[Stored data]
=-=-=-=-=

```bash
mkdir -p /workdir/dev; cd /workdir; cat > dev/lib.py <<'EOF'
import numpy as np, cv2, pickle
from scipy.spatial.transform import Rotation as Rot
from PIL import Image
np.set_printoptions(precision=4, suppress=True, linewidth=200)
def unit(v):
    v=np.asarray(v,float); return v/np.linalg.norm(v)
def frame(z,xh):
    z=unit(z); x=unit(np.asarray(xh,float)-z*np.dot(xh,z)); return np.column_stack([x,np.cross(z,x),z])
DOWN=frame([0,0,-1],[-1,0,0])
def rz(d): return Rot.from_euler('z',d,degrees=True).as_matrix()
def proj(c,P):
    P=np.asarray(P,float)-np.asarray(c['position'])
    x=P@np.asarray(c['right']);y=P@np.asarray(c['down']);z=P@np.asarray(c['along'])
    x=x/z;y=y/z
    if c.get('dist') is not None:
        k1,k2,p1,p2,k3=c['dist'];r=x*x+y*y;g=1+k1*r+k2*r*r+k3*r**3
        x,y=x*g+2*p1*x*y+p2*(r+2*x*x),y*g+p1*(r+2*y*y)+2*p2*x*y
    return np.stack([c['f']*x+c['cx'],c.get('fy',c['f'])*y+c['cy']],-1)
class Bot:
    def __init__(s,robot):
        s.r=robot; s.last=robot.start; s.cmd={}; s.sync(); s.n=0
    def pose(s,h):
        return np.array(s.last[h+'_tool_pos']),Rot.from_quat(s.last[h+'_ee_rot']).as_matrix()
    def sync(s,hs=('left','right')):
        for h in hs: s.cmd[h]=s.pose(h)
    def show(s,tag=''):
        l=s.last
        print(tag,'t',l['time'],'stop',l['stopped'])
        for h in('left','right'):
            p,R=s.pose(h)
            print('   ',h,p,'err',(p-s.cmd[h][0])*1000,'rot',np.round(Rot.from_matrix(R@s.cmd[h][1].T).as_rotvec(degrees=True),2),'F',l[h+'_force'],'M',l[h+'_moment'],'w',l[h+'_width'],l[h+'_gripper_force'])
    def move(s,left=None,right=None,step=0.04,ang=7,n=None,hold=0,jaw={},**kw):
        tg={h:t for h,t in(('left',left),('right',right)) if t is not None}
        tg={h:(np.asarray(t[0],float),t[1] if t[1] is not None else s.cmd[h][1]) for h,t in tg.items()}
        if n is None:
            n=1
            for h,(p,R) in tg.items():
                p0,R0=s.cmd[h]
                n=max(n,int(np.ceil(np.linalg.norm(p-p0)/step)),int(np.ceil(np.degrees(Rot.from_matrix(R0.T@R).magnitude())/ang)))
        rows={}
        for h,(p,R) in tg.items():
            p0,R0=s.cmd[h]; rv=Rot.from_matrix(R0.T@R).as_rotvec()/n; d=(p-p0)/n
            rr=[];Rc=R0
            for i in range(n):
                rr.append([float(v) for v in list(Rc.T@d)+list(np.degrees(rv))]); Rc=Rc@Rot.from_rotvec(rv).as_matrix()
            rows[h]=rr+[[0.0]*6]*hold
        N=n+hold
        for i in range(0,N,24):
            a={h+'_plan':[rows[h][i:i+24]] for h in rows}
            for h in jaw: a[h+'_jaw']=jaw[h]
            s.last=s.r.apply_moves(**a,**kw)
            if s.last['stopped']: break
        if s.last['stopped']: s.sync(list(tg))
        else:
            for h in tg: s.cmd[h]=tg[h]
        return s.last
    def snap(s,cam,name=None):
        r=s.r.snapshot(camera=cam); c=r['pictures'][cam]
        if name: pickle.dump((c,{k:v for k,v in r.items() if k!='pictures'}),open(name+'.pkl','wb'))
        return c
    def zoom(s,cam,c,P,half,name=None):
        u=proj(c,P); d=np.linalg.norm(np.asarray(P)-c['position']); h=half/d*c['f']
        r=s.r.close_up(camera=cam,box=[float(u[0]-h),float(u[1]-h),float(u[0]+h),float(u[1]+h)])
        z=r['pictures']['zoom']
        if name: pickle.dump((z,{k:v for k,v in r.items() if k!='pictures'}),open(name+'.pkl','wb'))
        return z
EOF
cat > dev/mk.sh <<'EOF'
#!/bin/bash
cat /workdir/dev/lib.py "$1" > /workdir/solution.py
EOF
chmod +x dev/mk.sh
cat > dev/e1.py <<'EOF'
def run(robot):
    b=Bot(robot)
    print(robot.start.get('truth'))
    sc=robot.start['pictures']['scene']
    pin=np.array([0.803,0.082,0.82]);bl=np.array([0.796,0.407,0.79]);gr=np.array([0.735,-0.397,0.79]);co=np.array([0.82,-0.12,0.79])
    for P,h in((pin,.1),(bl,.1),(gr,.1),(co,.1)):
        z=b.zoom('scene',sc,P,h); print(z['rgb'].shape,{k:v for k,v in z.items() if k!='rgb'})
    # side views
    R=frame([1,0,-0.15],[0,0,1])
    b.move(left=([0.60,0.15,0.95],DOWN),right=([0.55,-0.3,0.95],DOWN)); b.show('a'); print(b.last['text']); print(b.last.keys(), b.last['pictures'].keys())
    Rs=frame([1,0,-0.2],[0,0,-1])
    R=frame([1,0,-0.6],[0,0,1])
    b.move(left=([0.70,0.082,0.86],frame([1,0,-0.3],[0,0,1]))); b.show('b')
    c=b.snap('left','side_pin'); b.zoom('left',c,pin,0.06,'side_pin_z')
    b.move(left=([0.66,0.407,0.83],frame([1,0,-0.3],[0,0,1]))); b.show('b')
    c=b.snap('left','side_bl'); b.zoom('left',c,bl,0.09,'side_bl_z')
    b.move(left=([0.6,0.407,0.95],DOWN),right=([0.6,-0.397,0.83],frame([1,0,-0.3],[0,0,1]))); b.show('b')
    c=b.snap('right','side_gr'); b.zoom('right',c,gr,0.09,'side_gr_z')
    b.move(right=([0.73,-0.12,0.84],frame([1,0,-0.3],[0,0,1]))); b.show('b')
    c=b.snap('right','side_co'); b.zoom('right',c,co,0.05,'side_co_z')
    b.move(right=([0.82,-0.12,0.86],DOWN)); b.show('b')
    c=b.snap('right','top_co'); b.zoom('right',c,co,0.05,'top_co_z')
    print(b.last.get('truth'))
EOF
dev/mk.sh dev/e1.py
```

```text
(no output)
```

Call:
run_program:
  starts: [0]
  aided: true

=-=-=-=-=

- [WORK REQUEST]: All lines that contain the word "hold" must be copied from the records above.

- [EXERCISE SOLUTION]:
    def move(s,left=None,right=None,step=0.04,ang=7,n=None,hold=0,jaw={},**kw):
            rows[h]=rr+[[0.0]*6]*hold
        N=n+hold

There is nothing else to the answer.